By using the qHTS genotoxicity assay results, models based on qHTS data, and bacterial mutagenicity QSAR model predictions, we prioritized Tox21 chemicals for genotoxicity characterization. As a retrospective validation, the top ranked chemicals without genotoxicity information in our databases were further searched for existing genotoxicity data (e.g., published literature) and we found that >60% of these chemicals have been identified as genotoxicants. Although this result demonstrates the usefulness of qHTS data for genotoxicity prioritization, it also suggests that genotoxicity data for certain Tox21 chemicals, particularly pharmaceutical agents, are not available in the current databases. Nevertheless, seven top ranked “true unknowns” were selected for assessing their activity in traditional BM and in vitro MN tests. All seven compounds had shown activity in at least two of the Tox21 genotoxicity assays that measured responses associated with chromosomal damage events: γH2AX, ATAD5-luc, and p53RE-bla. Therefore, we hypothesized that these seven compounds, if they demonstrated activity in the traditional assays, would most likely show activity in the in vitro MN assay (because MN are biomarkers of chromosomal damage, and γH2AX and ATAD5-luc are endpoints directly associated with chromosomal damage). Results supported this hypothesis (Table 5).
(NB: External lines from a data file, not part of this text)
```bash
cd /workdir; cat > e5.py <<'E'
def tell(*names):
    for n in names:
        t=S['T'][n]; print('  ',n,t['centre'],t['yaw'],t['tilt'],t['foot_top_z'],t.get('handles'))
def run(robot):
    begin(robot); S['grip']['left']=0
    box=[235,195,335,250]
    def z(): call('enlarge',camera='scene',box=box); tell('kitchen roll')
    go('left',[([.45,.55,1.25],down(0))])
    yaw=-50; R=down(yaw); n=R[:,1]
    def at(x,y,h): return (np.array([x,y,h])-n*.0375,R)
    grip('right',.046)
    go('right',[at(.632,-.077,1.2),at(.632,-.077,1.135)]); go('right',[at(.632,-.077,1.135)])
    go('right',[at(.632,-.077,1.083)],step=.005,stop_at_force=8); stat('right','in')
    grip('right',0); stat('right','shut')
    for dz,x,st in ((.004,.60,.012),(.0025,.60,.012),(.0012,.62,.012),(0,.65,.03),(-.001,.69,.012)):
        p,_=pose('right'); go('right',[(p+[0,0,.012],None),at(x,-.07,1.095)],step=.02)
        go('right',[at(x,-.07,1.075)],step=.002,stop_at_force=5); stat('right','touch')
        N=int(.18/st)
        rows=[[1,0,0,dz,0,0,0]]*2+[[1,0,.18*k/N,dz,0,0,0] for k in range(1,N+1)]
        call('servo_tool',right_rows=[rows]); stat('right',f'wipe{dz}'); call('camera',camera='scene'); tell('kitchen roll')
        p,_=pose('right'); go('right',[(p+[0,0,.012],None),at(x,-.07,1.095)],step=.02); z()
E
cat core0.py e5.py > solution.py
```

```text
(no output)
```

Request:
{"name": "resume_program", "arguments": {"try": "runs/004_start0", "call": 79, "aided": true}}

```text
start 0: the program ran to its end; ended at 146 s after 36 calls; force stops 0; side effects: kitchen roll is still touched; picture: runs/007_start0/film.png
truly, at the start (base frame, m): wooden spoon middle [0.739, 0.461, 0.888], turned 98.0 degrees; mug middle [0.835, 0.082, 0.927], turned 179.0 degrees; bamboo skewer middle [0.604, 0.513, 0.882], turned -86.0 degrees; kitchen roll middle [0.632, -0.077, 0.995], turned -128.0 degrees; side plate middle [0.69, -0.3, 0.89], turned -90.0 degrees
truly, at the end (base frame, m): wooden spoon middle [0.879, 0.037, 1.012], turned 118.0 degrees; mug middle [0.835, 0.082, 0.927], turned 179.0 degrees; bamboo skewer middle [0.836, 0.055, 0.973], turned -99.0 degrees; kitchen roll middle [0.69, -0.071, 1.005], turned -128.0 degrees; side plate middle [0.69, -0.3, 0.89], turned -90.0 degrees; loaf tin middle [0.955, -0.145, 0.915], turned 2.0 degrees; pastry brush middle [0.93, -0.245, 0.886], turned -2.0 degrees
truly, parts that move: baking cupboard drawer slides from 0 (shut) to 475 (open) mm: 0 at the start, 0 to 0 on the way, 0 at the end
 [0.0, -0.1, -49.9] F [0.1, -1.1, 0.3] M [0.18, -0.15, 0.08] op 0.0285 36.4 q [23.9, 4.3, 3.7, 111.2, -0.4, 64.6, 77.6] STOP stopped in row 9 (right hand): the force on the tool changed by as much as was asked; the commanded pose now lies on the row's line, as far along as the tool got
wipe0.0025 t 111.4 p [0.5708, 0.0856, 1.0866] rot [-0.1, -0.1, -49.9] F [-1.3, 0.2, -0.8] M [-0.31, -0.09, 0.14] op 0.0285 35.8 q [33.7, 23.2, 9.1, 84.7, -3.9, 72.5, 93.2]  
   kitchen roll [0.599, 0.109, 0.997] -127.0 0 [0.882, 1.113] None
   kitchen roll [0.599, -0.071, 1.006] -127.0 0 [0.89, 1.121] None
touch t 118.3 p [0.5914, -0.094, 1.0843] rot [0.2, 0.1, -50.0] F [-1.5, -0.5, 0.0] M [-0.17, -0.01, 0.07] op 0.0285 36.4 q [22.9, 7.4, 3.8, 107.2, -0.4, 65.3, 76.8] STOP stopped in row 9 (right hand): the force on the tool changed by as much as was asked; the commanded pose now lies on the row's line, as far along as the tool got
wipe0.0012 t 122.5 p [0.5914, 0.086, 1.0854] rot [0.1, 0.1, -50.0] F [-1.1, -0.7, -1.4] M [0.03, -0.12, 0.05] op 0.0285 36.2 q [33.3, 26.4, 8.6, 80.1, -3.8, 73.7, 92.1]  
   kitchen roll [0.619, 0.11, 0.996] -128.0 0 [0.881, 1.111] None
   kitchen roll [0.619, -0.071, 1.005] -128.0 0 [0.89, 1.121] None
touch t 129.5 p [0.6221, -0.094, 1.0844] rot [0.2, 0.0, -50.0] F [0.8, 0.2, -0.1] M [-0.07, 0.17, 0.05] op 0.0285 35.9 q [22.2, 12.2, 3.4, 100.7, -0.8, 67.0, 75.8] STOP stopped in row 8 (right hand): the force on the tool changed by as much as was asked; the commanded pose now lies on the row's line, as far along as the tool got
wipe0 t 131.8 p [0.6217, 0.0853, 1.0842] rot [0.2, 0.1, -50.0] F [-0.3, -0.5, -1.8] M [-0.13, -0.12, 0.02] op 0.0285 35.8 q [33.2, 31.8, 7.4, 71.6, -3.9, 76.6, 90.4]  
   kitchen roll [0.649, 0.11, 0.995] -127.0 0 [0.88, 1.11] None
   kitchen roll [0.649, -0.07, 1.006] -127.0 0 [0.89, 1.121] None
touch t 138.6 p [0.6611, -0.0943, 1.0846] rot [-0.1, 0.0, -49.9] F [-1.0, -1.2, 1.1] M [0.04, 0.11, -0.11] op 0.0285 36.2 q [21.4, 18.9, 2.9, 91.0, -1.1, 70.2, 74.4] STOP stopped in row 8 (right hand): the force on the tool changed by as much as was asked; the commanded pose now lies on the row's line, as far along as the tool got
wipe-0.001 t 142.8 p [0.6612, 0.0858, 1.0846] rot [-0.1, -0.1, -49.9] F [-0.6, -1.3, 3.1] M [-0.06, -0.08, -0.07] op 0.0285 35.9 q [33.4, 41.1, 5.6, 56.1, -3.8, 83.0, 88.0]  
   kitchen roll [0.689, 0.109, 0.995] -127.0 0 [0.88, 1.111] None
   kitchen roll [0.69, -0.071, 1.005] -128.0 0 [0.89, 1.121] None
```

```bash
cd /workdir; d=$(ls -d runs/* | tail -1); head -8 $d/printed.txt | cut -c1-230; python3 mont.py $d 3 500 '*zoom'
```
Additional follow-up studies designed to investigate mode of action of these seven compounds along with comprehensive genotoxicity test data from other top-ranked compounds in the priority listing generated from the models described herein, will be the subject of a future manuscript.

We acknowledge that the data reported herein reveal significant gaps in the coverage provided by this set of five qHTS DNA damage assays, based on their low sensitivity for detecting known genotoxicants. Therefore, we encourage the development of novel, new in vitro screening methods to broaden the capability to detect genotoxic compounds in large compound libraries in order to help in reducing the backlog of uncharacterized compounds. For our part, we will continue work to better define the combinations of in vitro qHTS genotoxicity endpoints and activity potencies that are most predictive of the outcomes of traditional assays with regulatory acceptance. Further refinement of these Tox21 assays coupled with orthogonal testing using closely aligned analytical tools such as the TGx-DDI biomarker⁴¹ and the MultiFlow™ DNA Damage⁴⁰ assay are planned to better understand the role these qHTS assays, or the endpoints they measure, have for characterizing data-poor compounds. As one example of refinement of qHTS assay protocols, we are exploring methods to use rat and human liver S9 preparations, in non-toxic concentrations, to improve the metabolic competency of the cells used in these Tox21 assays when they are conducted using a 1536-well plate format. Additionally, we plan to investigate the effect of using a lower throughput format (e.g., 96-well plate) on assay sensitivity, given the realization that few laboratories conduct assays using a 1536-well plate format on a robotic platform. Finally, after the completion of additional confirmation studies for compounds identified as potential genotoxicants, our predictive models will be updated, and we hope to offer more definitive recommendations for using assays based on the endpoints measured in these five qHTS assays. In the future, high throughput toxicogenomic signatures of qHTS actives may provide additional confirmation of the ability of these screens to identify true genotoxicants, and provide support for conducting lower throughput versions of these assays as a part of a routine genotoxicity testing scheme to characterize compounds of unknown potential.